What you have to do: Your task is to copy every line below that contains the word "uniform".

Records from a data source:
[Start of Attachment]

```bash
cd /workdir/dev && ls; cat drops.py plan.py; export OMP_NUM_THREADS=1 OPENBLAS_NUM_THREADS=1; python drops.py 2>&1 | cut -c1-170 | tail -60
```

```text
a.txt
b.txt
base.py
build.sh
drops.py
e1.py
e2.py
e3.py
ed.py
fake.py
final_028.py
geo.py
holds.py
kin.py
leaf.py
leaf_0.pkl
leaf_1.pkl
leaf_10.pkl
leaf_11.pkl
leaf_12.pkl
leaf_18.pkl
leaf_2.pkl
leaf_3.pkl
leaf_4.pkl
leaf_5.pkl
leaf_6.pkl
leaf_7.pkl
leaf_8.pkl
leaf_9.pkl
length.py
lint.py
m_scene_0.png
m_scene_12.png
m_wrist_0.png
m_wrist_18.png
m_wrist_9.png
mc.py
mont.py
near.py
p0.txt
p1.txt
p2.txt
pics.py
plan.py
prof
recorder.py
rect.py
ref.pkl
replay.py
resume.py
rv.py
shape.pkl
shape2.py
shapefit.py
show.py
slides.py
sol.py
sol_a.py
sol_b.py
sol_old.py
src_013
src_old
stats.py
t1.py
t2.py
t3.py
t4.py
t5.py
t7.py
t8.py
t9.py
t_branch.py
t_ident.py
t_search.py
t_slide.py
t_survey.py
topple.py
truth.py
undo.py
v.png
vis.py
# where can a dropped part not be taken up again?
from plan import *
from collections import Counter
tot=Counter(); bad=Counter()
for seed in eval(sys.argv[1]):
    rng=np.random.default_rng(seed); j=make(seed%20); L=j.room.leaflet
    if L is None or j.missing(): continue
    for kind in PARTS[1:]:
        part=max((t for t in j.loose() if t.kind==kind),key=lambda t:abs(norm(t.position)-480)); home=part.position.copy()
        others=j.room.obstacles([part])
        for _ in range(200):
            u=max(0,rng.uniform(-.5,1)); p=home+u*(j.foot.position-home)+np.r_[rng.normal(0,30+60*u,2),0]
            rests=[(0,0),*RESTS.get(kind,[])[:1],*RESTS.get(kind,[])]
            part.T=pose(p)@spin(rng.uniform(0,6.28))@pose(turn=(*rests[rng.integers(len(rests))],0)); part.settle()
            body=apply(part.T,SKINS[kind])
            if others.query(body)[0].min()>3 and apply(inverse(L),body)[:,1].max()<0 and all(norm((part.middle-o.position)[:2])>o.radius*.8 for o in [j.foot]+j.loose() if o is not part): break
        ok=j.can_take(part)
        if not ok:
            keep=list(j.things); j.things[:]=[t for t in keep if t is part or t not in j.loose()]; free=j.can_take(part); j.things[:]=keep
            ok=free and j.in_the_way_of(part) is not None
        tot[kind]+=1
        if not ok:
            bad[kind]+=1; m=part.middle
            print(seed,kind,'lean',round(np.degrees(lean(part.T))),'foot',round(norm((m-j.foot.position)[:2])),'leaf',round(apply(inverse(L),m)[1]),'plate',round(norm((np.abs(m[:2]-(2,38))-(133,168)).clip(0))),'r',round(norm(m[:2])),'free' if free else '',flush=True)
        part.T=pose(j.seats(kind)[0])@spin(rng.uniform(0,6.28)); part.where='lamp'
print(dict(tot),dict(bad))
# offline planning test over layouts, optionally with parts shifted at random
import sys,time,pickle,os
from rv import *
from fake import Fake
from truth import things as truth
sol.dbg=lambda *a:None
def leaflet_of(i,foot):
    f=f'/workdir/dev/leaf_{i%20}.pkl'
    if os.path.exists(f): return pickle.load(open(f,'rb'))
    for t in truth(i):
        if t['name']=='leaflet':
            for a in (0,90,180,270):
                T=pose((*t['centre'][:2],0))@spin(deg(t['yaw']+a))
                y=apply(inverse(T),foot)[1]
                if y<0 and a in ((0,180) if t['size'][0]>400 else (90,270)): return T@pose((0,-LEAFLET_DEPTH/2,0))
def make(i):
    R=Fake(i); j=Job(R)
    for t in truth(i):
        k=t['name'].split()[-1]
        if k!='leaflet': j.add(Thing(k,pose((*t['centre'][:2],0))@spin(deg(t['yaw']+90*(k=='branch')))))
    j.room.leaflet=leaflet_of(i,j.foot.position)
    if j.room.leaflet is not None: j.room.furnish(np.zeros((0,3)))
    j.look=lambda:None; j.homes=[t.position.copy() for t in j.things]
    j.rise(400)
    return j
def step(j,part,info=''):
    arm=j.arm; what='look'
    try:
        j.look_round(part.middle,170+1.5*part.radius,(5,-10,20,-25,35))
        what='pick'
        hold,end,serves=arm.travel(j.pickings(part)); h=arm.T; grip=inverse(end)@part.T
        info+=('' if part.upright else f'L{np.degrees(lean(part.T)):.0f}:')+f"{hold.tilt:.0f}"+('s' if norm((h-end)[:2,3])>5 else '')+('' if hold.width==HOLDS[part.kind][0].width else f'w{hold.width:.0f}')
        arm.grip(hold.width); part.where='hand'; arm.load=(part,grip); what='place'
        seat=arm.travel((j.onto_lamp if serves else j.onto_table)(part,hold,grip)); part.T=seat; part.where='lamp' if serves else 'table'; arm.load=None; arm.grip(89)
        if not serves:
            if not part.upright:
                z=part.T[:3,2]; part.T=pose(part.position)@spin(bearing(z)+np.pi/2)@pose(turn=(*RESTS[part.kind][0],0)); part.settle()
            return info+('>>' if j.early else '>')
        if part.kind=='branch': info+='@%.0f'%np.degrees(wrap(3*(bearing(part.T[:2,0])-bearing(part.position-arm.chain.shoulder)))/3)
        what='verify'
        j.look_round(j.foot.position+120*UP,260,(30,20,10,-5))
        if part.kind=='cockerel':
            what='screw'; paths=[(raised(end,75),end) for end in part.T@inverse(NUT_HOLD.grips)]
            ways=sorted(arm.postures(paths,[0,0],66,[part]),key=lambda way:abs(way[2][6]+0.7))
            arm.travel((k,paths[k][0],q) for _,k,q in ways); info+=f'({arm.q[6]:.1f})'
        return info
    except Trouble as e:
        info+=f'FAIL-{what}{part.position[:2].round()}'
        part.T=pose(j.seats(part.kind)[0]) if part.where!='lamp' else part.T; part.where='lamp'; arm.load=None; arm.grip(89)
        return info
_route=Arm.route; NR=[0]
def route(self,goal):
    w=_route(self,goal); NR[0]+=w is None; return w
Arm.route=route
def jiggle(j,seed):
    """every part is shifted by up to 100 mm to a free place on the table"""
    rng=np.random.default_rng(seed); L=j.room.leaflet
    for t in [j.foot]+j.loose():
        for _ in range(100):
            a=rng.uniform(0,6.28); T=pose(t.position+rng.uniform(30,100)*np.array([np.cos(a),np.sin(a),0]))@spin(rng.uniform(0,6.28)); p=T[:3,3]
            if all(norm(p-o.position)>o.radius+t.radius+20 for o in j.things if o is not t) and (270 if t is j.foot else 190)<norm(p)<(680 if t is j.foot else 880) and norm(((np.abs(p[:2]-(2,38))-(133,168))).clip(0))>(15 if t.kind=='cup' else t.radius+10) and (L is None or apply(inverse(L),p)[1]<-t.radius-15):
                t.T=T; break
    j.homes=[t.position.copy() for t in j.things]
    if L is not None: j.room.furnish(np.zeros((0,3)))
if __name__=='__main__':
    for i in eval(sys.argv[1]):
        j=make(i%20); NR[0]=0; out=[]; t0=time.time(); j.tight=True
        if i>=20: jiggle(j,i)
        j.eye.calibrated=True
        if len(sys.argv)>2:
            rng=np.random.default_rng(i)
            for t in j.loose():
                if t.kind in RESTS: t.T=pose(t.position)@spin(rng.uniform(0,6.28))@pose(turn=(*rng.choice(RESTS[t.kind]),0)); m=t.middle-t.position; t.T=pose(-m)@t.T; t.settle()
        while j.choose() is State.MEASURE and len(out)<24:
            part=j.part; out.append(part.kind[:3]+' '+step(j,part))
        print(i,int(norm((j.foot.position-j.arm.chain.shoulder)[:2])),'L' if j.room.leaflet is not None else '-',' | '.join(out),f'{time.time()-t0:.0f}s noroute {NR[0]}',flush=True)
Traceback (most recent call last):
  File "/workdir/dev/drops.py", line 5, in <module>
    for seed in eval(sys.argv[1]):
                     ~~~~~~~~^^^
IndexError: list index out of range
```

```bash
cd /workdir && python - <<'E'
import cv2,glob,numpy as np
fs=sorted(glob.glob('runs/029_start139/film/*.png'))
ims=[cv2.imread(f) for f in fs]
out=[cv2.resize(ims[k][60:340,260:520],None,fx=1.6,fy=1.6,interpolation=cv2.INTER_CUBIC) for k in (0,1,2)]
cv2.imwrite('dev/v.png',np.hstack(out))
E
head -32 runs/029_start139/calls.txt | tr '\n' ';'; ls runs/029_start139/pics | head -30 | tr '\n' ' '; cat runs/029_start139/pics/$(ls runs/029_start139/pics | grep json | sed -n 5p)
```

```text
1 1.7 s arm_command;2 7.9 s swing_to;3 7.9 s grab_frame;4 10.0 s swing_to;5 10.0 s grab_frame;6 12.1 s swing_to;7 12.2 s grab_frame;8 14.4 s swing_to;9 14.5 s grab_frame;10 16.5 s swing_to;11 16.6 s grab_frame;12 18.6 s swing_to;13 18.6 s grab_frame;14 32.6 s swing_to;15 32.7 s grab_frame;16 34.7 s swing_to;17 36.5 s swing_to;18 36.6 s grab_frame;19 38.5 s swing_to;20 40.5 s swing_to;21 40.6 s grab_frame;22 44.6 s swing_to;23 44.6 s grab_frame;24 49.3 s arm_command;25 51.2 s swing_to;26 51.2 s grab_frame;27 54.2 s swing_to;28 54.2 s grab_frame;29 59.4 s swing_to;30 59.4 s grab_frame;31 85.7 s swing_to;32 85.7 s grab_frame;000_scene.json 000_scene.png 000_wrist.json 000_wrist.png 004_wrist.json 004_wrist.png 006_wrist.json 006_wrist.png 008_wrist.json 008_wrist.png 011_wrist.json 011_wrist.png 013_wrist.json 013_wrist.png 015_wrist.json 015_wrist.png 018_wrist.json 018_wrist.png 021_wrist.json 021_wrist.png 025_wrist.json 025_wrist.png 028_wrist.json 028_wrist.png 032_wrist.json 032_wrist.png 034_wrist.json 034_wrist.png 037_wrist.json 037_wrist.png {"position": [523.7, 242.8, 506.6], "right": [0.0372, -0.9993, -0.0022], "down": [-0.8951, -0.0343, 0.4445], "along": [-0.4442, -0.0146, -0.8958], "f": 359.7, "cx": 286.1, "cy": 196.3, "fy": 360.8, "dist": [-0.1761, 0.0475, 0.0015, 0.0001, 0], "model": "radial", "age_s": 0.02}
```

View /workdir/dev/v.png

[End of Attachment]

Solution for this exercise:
            u=max(0,rng.uniform(-.5,1)); p=home+u*(j.foot.position-home)+np.r_[rng.normal(0,30+60*u,2),0]
            part.T=pose(p)@spin(rng.uniform(0,6.28))@pose(turn=(*rests[rng.integers(len(rests))],0)); part.settle()
        part.T=pose(j.seats(kind)[0])@spin(rng.uniform(0,6.28)); part.where='lamp'
            a=rng.uniform(0,6.28); T=pose(t.position+rng.uniform(30,100)*np.array([np.cos(a),np.sin(a),0]))@spin(rng.uniform(0,6.28)); p=T[:3,3]
                if t.kind in RESTS: t.T=pose(t.position)@spin(rng.uniform(0,6.28))@pose(turn=(*rng.choice(RESTS[t.kind]),0)); m=t.middle-t.position; t.T=pose(-m)@t.T; t.settle()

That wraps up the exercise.